A new study by MIT researchers looks at summer heat exposure in prisons across the United States and identifies features within prison facilities that may further contribute to a population’s vulnerability to summer heat.

The study authors used high-spatial-resolution air temperature data to determine the daily average outdoor temperature for each of 1,614 prisons in the U.S., for every summer between 1990 and 2023. They found that the prisons exposed to the most extreme heat are in the Southwest of the U.S., while prisons with the greatest changes in summer heat, compared to historical records, are in the Pacific Northwest, the Northeast, and parts of the Midwest.

These findings aren’t entirely unique to prisons, as any non-prison facility or community in the same geographic locations would be exposed to similar outdoor temperatures. But the team also looked at features specific to prison facilities that could further increase an incarcerated person’s vulnerability to heat exposure.

They identified nine such facility-level characteristics, such as severely restricted movement, poor staffing, and inadequate mental health care. People living and working in prisons with any of these characteristics may be at increased risk from summer heat.

The team also looked at the demographics of 1,260 prisons in their study and found that the prisons with higher average heat exposure also had higher percentages of non-white and Hispanic populations. The study, to appear today in the magazine GeoHealthprovides policymakers and community leaders with ways to assess and respond to heat risk to prison populations, which they anticipate will only increase with climate change.

“This isn’t a problem because of climate change. It’s going to be a bigger problem because of climate change,” says lead study author Ufuoma Ovienmhada SM ’20, Ph.D. ’24, a graduate of the MIT Media Lab who recently received her doctorate from MIT’s Department of Aeronautics and Astronautics (AeroAstro). “A lot of these prisons aren’t built to be comfortable or humane in the first place. Climate change is just exacerbating the fact that prisons aren’t designed to allow prisoners to moderate their own exposure to environmental risk factors like extreme heat.”

Co-authors of the study include Danielle Wood, an associate professor of media arts and sciences at MIT, and Brent Minchew, an associate professor of geophysics in the Department of Earth, Atmospheric and Planetary Sciences at MIT, as well as Ahmed Diongue ’24, Mia Hines-Shanks of Grinnell College, and Michael Krisch of Columbia University.

Environmental Crossroads

The new study is an extension of work done at the Media Lab, where Wood leads the Space Enabled research group. The group aims to advance social and environmental justice issues through the use of satellite data and other space technologies.

The group’s motivation to research heat exposure in prisons came in 2020 when Ovienmhada, as co-president of MIT’s Black Graduate Student Union, participated in community organizing activities following the killing of George Floyd by Minneapolis police.

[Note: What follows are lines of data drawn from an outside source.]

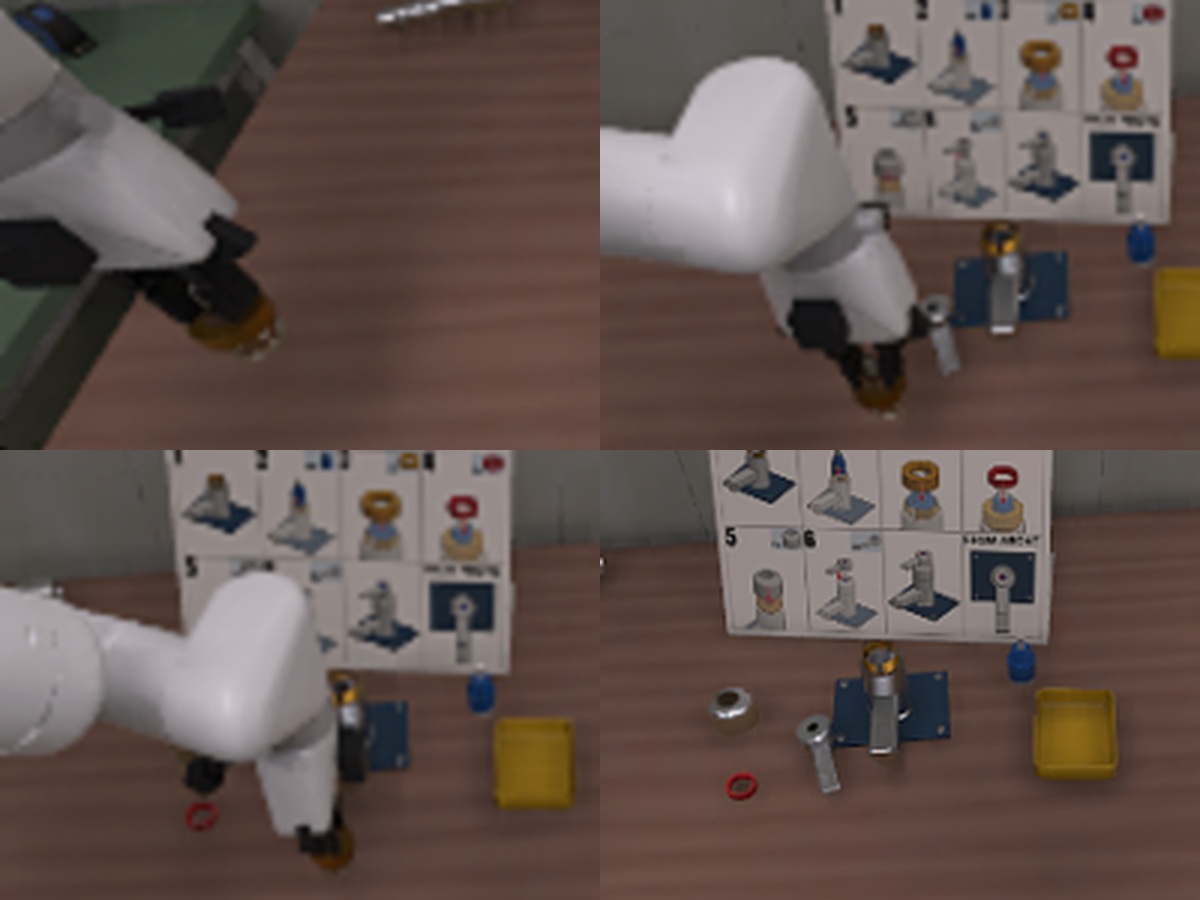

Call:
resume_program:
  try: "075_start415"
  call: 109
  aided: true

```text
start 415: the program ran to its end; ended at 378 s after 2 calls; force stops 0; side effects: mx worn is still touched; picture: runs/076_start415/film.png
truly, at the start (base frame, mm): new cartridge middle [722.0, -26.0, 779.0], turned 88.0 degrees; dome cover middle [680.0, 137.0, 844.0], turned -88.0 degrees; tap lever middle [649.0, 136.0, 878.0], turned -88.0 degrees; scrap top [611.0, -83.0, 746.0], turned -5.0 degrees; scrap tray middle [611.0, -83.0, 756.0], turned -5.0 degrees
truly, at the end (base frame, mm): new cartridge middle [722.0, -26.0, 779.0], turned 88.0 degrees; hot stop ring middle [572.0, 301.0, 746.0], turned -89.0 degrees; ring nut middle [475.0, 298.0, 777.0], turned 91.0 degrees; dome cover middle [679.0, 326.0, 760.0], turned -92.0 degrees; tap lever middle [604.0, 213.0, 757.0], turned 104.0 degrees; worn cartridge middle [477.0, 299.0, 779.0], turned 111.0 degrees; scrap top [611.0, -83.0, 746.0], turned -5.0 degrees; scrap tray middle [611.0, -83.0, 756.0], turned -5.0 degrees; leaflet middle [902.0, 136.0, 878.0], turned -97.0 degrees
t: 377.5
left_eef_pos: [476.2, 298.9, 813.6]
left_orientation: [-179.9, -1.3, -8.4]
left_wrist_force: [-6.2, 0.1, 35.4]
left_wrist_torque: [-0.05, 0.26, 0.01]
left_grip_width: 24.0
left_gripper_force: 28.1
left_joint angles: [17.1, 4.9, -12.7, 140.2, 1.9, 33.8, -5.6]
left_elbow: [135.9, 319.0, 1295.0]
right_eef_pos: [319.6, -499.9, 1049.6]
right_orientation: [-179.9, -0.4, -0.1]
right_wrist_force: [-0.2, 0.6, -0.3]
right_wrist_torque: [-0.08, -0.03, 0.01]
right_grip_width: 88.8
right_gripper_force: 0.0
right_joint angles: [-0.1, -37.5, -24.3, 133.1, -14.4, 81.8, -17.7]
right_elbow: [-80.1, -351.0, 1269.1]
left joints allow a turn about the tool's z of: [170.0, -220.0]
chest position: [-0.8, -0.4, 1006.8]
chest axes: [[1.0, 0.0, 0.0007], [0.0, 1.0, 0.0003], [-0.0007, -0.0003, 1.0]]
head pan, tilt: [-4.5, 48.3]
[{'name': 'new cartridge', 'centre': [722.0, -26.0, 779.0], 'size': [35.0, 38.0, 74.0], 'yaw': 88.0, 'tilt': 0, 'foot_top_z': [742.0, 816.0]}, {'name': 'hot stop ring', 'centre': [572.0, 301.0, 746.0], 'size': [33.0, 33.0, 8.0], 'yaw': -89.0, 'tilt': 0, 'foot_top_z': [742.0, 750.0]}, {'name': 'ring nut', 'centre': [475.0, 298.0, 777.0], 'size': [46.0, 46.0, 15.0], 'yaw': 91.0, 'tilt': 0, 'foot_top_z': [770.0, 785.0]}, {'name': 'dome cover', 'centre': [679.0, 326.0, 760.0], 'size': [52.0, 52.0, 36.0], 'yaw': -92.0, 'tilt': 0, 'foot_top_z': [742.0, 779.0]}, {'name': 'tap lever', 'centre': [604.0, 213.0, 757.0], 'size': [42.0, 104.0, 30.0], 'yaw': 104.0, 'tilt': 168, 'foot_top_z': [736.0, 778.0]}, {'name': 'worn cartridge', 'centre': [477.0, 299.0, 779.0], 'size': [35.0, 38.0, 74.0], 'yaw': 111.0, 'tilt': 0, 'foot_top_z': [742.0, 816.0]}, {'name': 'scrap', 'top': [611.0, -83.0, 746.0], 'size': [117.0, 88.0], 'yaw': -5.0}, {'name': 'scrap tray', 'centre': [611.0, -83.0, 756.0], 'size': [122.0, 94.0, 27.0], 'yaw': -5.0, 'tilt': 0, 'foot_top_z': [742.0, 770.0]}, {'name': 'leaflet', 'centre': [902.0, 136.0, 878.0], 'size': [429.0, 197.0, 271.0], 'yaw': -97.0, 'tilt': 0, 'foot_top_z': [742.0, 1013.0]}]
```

“We started doing more organizing on campus around policing and reimagining public safety. Through that lens, I started learning about policing and prisons as interconnected systems, and I started seeing this intersection of prisons and environmental hazards,” says Ovienmhada, who is leading an effort to map the different environmental hazards facing prisons, jails and detention centers. “In terms of environmental hazards, some of the most acute impacts on inmates are extreme heat.”

She, Wood and their colleagues set out to use Earth observation data to characterize the vulnerability of US prison populations, or their risk of negative heat effects.

The team first examined a database maintained by the U.S. Department of Homeland Security, which lists the locations and boundaries of detention centers across the U.S. From the database of more than 6,000 prisons, jails, and detention centers, the researchers selected 1,614 prison-specific facilities, which together incarcerate nearly 1.4 million people and employ about 337,000 staff members.

Next, they looked at Daymet, a detailed weather and climate database that tracks daily temperatures across the United States at a resolution of 1 kilometer. For each of the 1,614 prison sites, they mapped the daily outdoor temperature for every summer between 1990 and 2023, noting that most current state and federal correctional facilities in the U.S. were built before 1990.

The team also obtained U.S. Census data on each facility’s demographic and facility characteristics, such as prison labor activities and confinement conditions. One limitation of the study that the researchers acknowledge is a lack of information on a prison’s climate control.

“There is no comprehensive public resource where you can look up whether a facility has air conditioning,” Ovienmhada notes. “Even in air-conditioned facilities, prisoners may not have regular access to those cooling systems, so our measurements of the outside temperature may not be far off.”

Heat factors

Their analysis found that more than 98 percent of all prisons in the U.S. had an average of at least 10 days in the summer that were hotter than any previous summer, for any given location. Their analysis also revealed that the prisons that were most exposed to heat, and those that experienced the hottest temperatures on average, were primarily located in the U.S. Southwest. The researchers note that the Southwest, with the exception of New Mexico, is one region that does not have universal air conditioning requirements in state-run prisons.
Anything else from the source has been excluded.